Wednesday, November 25, 2009

Un señor con bombín relativamente lento


Hacía tiempo que no cogía el metro. Detesto el metro. Esa sensación de llegar siempre tarde mientras sacas el billete y escuchas que llega o sale un convoy que casi siempre es el que tienes que coger. Los incansables carteles parpadeantes indicando no uno, sino ¡dos! horas de llegada. La gravedad retenida en el andén, la puerta que siempre tarda más de lo deseable en abrirse, el concepto de ascensor llevado al transporte urbano, en el que la falta de paisajes ubica las butacas unas frente a otras, obligándote a mirar al lector del diario gratuito o a la devoradora de best-sellers de turno que se sienta a disimular, y a mirar
en dirección a todos los puntos cardinales menos al que realmente quiere mirar.
Observo el gráfico sobre la puerta para contar las paradas que me restan, dónde tengo que hacer trasbordo y el tiempo que más o menos me queda. La voz fría del fantasma del vagón anuncia el siguiente apeadero.

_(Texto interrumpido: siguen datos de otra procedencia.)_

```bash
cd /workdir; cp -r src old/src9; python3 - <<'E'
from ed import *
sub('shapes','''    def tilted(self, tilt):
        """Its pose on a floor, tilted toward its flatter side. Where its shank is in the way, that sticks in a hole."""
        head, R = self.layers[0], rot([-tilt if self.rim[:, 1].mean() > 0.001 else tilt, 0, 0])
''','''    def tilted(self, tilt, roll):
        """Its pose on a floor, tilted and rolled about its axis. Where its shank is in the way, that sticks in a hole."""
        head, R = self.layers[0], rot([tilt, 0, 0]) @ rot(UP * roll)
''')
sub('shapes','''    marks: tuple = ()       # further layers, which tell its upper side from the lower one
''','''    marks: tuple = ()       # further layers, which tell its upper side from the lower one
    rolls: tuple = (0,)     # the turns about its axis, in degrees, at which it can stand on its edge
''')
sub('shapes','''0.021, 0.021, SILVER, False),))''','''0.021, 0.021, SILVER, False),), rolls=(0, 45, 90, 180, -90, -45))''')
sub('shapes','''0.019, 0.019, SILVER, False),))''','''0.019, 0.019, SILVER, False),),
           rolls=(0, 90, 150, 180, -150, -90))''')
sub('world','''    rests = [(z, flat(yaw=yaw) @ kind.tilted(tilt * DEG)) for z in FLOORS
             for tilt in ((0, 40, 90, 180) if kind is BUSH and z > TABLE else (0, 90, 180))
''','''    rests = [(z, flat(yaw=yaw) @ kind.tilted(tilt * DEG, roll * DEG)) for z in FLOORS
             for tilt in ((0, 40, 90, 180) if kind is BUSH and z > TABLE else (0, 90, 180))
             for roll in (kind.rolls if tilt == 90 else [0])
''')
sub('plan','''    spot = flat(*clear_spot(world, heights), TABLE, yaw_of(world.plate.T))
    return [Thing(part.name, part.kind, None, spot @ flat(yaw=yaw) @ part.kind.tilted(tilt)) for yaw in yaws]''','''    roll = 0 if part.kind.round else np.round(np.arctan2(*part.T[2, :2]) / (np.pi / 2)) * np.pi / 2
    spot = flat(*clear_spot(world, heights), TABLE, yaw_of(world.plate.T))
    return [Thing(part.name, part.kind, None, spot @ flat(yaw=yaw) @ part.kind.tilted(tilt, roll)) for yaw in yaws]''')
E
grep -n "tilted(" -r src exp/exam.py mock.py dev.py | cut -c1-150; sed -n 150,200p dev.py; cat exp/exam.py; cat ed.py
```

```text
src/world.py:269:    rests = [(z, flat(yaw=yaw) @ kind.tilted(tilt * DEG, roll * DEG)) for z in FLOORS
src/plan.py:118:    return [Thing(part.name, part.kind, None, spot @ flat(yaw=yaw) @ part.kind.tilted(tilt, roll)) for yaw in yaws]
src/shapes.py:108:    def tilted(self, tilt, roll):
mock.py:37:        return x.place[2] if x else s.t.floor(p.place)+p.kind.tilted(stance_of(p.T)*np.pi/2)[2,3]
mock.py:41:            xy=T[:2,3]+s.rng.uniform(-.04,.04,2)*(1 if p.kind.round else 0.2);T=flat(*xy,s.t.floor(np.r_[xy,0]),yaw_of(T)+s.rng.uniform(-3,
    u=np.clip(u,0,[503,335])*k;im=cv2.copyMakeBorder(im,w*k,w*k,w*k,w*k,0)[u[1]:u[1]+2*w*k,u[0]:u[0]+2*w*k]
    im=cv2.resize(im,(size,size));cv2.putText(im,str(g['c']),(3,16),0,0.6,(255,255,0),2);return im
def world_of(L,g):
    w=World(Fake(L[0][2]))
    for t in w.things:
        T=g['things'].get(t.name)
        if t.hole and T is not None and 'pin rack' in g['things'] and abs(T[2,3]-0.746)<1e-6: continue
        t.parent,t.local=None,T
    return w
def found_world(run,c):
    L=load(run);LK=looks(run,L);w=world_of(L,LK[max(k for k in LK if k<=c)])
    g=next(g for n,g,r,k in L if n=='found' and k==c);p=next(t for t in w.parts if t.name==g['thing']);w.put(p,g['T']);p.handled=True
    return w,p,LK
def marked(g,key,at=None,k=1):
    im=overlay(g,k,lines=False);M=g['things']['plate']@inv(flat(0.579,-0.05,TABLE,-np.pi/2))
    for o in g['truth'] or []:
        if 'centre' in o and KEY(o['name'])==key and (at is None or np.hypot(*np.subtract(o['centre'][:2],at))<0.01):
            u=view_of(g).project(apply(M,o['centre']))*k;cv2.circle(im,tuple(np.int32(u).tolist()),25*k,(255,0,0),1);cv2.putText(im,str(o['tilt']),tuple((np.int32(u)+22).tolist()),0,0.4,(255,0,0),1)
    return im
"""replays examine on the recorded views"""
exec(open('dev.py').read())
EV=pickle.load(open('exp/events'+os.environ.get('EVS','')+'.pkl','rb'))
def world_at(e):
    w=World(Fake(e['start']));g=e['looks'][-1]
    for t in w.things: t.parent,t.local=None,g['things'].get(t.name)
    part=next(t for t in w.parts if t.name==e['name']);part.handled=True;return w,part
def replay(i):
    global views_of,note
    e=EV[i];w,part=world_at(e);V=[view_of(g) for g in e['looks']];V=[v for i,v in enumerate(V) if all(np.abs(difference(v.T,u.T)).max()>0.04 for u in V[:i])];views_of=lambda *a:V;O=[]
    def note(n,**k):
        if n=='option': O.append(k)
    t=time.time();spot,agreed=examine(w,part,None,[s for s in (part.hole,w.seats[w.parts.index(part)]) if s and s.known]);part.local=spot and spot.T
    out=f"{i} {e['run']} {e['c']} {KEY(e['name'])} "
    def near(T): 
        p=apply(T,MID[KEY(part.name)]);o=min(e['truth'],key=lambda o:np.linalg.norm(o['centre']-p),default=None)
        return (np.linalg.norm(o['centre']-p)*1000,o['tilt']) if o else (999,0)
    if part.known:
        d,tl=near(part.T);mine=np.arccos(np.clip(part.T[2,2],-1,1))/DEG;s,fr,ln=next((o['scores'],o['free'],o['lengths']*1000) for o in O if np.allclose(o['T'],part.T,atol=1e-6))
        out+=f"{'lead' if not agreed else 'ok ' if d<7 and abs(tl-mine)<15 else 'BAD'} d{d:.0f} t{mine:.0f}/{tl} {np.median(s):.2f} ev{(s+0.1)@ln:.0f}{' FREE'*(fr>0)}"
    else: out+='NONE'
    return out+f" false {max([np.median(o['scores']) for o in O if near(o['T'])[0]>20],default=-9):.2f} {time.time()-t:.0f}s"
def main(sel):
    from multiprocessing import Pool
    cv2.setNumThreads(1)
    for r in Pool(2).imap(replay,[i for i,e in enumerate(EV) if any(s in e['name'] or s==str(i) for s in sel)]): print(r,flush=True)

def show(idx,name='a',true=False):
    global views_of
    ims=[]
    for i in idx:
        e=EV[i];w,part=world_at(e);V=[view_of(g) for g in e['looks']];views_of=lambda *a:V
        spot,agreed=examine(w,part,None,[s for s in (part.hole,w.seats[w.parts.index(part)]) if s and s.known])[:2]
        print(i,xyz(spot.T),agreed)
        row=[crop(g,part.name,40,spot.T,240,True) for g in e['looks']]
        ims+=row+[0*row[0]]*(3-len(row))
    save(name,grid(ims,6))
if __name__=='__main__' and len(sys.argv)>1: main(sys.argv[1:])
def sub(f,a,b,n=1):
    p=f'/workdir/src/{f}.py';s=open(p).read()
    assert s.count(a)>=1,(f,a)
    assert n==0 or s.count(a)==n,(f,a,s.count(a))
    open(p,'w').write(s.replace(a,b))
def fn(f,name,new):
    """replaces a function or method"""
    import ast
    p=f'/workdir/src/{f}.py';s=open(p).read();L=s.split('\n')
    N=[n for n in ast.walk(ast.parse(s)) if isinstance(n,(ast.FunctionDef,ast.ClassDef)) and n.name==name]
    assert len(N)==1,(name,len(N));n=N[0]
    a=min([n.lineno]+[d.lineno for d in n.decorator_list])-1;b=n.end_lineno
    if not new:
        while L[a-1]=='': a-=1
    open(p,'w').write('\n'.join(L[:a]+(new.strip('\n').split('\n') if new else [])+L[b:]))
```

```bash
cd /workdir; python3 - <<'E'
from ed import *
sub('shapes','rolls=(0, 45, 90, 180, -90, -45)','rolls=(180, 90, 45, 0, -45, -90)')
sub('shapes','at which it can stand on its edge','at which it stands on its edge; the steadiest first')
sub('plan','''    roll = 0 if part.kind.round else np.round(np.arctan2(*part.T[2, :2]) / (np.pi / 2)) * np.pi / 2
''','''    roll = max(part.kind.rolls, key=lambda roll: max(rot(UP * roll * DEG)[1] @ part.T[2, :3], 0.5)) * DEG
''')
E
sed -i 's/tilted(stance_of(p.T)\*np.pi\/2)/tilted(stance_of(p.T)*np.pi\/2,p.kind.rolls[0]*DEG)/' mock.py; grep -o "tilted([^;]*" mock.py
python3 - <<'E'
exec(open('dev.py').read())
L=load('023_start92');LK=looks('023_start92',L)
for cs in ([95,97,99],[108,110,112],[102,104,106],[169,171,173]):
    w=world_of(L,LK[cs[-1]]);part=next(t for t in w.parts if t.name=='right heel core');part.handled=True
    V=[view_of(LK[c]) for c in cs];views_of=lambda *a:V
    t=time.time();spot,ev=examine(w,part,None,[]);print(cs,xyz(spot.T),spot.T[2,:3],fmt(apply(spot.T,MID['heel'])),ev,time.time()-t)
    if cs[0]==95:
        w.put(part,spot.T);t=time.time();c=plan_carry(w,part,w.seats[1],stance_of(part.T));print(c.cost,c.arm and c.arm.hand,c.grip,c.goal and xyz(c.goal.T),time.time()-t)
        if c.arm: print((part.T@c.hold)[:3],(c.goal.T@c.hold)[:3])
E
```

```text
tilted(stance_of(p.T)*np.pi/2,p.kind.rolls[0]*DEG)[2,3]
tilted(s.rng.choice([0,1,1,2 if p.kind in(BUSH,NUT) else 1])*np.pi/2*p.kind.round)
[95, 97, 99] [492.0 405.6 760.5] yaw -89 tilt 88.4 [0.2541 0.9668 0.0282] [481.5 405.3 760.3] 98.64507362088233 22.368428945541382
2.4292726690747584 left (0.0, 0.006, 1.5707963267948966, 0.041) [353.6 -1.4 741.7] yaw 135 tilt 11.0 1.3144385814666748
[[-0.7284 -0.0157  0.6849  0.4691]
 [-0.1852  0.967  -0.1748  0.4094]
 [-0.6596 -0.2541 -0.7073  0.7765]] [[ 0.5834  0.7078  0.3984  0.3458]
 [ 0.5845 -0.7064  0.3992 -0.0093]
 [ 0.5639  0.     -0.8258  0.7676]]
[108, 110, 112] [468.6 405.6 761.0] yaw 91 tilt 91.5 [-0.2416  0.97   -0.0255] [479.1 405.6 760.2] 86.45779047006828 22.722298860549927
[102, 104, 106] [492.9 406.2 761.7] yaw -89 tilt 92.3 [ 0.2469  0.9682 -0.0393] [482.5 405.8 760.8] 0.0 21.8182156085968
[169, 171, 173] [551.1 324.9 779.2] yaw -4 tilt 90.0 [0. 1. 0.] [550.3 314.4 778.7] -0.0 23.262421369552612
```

Creo que esta parada no estaba prevista, o alguien olvidó anunciarla. Se abre la puerta y pasan unos segundos eternos, el tiempo se detiene, alguien dio al botón de pausa a la realidad.
Giro la cabeza y miro la estación. Nada se oye, nadie habla, nadie parpadea, nadie se mueve. Tan sólo un señor con bombín, relativamente lento... para los tiempos que corren.